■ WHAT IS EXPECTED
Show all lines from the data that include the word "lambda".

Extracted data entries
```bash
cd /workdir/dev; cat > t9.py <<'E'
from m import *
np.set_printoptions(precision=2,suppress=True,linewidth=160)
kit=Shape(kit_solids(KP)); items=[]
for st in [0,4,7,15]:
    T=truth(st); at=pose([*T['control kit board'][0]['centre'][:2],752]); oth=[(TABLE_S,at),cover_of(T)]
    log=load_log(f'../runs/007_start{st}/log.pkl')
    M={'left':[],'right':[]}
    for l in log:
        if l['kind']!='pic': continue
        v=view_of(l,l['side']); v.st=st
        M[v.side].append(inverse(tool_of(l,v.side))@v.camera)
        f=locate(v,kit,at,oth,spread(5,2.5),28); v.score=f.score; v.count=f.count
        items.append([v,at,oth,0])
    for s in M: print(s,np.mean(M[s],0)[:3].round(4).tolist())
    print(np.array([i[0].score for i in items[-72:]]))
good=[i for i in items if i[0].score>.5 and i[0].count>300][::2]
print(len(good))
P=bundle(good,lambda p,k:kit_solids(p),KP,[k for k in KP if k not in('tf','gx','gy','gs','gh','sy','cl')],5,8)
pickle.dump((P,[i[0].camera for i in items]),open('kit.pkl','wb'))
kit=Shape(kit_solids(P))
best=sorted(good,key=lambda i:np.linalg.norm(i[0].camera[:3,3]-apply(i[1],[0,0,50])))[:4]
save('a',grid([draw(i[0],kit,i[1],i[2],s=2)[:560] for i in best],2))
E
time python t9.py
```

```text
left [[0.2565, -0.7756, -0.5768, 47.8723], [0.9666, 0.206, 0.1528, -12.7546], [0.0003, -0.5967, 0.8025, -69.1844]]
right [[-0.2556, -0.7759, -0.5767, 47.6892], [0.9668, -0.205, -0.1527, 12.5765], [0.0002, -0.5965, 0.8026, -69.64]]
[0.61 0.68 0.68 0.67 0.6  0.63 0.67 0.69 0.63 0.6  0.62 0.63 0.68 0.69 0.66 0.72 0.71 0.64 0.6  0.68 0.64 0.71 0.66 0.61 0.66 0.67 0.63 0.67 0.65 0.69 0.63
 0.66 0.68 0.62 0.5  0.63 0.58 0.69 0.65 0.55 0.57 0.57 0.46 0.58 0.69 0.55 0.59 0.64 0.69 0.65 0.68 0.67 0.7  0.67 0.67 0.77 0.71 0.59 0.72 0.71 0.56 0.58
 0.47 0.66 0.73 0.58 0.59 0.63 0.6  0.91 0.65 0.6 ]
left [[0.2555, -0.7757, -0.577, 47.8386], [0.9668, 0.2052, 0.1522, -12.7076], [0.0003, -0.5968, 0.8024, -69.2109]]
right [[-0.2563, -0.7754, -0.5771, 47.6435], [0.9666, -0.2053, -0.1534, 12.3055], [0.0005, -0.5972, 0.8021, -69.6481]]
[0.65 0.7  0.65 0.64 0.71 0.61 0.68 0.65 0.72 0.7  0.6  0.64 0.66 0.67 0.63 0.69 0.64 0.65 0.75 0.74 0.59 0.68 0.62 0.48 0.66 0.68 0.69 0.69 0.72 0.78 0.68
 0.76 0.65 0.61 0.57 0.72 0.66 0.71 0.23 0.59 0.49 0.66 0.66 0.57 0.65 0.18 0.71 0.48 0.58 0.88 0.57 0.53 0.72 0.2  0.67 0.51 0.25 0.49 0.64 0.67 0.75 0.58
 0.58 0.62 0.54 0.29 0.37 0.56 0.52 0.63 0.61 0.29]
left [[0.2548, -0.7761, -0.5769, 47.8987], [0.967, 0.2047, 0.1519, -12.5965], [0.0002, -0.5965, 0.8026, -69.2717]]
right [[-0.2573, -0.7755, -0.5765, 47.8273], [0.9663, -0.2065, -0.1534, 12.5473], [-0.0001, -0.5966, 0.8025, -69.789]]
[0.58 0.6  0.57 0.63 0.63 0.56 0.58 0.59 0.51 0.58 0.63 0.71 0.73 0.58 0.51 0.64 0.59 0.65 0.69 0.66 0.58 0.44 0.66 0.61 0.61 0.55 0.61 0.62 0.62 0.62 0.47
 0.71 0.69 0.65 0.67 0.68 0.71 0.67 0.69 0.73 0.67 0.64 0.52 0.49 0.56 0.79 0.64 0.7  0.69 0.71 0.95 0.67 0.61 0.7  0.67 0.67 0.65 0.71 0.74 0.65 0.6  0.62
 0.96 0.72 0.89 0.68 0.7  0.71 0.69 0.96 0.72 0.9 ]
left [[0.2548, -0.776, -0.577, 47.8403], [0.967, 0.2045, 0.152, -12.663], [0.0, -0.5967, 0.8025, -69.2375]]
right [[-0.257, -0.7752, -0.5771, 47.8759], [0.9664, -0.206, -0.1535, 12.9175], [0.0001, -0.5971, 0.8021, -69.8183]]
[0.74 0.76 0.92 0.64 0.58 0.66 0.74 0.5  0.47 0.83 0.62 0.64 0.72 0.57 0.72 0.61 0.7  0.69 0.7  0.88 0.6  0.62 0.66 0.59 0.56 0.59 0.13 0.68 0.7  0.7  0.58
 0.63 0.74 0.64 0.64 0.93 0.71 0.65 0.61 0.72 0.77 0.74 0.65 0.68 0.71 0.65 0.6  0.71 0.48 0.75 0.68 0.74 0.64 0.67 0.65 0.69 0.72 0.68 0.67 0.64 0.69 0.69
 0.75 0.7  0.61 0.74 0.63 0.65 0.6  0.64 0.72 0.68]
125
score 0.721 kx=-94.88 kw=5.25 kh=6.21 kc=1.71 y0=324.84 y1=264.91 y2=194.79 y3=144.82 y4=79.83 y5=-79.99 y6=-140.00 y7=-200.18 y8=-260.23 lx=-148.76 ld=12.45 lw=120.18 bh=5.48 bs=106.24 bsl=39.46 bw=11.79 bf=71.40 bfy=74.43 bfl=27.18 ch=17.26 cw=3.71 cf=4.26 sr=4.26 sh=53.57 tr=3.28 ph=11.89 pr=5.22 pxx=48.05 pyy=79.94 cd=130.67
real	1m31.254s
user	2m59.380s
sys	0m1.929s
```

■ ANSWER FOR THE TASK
P=bundle(good,lambda p,k:kit_solids(p),KP,[k for k in KP if k not in('tf','gx','gy','gs','gh','sy','cl')],5,8)
best=sorted(good,key=lambda i:np.linalg.norm(i[0].camera[:3,3]-apply(i[1],[0,0,50])))[:4]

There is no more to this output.